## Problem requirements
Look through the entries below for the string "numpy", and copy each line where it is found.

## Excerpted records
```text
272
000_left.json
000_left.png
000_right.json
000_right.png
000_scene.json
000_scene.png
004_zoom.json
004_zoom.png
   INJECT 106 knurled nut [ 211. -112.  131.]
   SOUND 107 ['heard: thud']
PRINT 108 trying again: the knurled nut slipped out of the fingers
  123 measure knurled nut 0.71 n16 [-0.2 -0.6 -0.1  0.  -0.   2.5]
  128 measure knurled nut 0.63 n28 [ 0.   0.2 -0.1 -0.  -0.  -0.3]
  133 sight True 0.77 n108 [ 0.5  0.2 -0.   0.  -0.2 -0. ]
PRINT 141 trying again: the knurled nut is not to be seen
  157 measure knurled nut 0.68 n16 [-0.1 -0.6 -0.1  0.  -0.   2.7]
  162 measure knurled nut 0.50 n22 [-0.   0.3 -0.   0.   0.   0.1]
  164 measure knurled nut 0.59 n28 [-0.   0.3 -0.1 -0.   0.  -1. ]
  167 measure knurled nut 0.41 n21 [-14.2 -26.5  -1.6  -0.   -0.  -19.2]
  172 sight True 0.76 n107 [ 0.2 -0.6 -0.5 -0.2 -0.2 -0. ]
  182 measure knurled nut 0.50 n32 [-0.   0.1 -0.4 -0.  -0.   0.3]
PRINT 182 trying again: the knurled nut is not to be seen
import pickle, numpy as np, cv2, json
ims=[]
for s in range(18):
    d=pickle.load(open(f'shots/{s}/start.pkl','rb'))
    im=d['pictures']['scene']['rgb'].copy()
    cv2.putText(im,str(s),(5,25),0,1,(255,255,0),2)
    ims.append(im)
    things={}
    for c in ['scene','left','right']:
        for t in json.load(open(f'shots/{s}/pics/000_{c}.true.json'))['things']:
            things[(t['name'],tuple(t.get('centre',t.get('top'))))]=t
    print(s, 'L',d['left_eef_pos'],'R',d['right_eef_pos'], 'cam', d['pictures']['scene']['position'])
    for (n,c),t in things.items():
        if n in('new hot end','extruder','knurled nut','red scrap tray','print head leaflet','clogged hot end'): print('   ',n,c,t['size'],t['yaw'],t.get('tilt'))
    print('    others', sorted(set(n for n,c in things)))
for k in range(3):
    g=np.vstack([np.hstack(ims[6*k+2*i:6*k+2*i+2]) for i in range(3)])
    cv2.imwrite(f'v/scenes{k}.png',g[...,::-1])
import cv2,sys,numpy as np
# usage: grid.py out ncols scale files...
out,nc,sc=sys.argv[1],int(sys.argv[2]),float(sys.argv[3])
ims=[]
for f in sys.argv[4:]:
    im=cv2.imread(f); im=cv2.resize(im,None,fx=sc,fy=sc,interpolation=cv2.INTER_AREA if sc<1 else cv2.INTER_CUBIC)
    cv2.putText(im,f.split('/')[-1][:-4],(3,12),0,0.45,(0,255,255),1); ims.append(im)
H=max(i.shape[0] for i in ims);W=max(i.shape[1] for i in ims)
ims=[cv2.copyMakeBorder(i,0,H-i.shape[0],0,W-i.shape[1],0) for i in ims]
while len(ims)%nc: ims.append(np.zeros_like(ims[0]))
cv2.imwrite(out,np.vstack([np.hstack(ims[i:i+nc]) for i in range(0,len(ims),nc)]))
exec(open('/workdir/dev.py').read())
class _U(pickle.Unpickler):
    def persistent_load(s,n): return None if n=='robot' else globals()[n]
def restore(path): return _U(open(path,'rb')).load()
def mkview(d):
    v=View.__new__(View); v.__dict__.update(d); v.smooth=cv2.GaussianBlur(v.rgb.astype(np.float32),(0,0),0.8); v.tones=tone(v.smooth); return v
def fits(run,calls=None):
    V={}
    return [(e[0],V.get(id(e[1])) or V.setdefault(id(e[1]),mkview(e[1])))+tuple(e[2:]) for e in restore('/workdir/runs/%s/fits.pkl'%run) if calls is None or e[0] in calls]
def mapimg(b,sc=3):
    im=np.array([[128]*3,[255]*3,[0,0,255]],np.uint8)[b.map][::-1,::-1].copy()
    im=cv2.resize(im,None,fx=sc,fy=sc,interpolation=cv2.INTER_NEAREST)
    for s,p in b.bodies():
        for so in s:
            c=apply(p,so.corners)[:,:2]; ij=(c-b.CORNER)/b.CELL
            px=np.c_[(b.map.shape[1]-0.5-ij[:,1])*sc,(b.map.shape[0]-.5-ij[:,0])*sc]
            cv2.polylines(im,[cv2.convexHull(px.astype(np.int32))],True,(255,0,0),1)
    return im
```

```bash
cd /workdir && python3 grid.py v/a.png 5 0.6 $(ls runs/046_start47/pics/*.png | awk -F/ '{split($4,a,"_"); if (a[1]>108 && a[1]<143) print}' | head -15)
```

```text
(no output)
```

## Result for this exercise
import pickle, numpy as np, cv2, json
import cv2,sys,numpy as np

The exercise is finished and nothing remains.